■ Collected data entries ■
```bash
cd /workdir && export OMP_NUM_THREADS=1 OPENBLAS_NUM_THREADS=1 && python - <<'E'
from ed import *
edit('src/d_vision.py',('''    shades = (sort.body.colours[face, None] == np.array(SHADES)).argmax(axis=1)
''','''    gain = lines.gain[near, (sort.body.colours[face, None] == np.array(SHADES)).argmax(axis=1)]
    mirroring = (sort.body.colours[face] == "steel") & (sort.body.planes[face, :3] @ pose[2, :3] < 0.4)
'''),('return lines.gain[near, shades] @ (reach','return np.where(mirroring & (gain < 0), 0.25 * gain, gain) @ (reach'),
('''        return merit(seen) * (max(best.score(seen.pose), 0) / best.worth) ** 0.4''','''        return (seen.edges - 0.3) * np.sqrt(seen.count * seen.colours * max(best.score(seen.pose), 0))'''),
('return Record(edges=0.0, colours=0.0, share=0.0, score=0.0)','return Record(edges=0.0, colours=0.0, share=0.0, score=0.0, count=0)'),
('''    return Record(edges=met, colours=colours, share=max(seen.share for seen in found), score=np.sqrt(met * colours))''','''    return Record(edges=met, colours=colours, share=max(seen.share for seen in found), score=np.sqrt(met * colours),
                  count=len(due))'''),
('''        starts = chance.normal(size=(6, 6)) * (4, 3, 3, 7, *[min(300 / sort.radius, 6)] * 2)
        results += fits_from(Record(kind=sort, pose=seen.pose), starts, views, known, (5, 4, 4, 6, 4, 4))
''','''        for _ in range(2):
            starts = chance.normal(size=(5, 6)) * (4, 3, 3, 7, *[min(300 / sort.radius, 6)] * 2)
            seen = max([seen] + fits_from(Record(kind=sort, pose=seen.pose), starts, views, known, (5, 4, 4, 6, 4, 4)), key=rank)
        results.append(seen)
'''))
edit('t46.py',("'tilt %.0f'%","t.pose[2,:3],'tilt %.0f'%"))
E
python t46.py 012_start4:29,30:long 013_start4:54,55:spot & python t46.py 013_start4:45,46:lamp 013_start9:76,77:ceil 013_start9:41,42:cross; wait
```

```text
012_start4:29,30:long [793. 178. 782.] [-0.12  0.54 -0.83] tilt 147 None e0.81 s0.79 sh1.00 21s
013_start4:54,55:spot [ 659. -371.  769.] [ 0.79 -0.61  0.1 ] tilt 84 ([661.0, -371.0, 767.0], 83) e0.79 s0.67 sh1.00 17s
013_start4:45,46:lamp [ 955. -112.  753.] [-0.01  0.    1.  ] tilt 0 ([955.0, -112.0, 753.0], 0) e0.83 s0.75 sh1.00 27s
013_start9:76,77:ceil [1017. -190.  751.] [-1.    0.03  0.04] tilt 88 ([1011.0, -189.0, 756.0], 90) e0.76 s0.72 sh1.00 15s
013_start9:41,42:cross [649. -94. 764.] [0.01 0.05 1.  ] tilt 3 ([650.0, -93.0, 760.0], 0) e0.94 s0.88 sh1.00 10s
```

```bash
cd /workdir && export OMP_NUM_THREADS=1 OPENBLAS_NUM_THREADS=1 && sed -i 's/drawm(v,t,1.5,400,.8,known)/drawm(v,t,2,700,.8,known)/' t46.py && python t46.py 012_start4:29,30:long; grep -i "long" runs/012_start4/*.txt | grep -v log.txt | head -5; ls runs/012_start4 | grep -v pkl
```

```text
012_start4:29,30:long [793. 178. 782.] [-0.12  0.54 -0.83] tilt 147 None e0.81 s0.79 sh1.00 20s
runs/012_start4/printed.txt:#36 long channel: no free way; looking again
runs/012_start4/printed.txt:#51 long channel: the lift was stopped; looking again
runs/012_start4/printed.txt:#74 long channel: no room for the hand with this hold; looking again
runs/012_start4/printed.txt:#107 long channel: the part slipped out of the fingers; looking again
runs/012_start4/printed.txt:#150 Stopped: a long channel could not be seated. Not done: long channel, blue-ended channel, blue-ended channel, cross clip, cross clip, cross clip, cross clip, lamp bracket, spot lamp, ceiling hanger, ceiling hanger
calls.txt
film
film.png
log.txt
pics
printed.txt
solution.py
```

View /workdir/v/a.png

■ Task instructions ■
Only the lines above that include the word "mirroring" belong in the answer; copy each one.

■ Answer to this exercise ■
    mirroring = (sort.body.colours[face] == "steel") & (sort.body.planes[face, :3] @ pose[2, :3] < 0.4)
'''),('return lines.gain[near, shades] @ (reach','return np.where(mirroring & (gain < 0), 0.25 * gain, gain) @ (reach'),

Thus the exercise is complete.